Researchers working for Kaspersky Lab have discovered that the Duqu Trojan, believed to have been written by the people behid the Stuxnet worm, was partly written using a previously unknown programming language.
The Russian security company says this new information could help them discover how the worm was able to communicate with its Command and Control (C&C) servers. The C&C servers essentially tell the worm what to do once it has accessed a system.
Researchers analysed the Payload DLL and found one section was written in an unknown language - it is this section that communicates exclusively with the C&C server, Kaspersky said. They have labelled this section the Duqu Framework.
The Duqu Framework is not written in C++ and it's not compiled with Microsoft's Visual C++ 2008, "but is definitely object-oriented," Igor Soumenkov wrote on the company's blog. "The Duqu Framework appears to have been written in an unknown programming language."

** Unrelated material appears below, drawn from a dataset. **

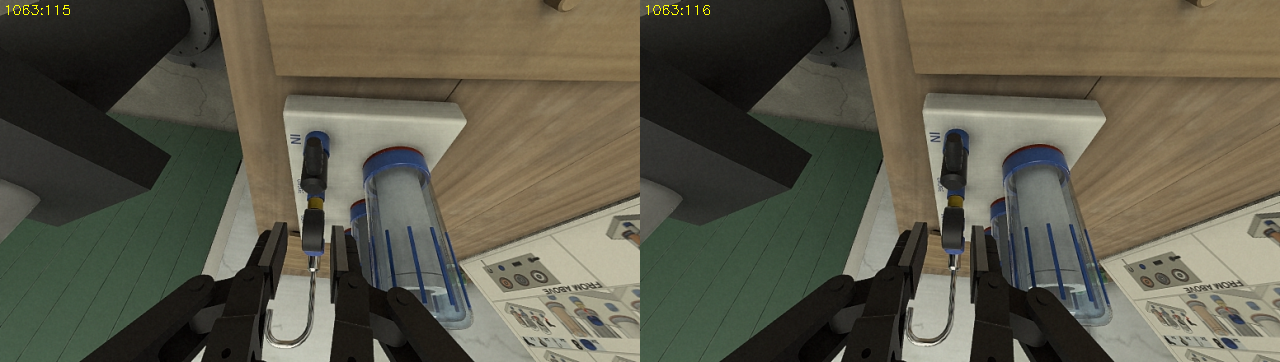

"After having performed countless hours of analysis, we are 100% confident that the Duqu Framework was not programmed with Visual C++. It is possible that its authors used an in-house framework to generate intermediary C code, or they used another completely different programming language," Soumenkov added.
Writing on Twitter, CEO Eugene Kaspersky said that it "seems the state behind Duqu sponsored the development of a new [programming] language."
Alexander Gostev, chief security expert at Kaspersky Lab, expanded on this: "Given the size of the Duqu project, it's possible that an entirely different team was responsible for creating the Duqu Framework as opposed to the team that created the drivers and wrote the system infection exploits."
"With the extremely high level of customisation and exclusivity that the programming language was created with, it is also possible that it was made not only to prevent external parties from understanding the cyber-espionage operation and the interactions with the C&Cs, but also to keep it separate from other internal Duqu teams who were responsible for writing the additional parts of the malicious program," he added.
The sophistication of the worm, and the fact that an entirely new programming language was created for it, points to significant financial and labour resources being behind it. Security experts have suggested that a state must have been involved in its development.
Duqu first emerged in September 2011 and is thought to have been written by the same people behind the infamous Stuxnet worm, which targeted Iran's nuclear facilities and attempted to steal highly sensitive information. Duqu worked along the same lines; acting as a backdoor into a system to steal data.
Kaspersky says that most of the recorded incident of the Duqu Trojan were located in Iran and targeted a number of industrial control systems used in a number of industries.
The company has called on the programming industry to help them identify the framework, toolkit or the programming language.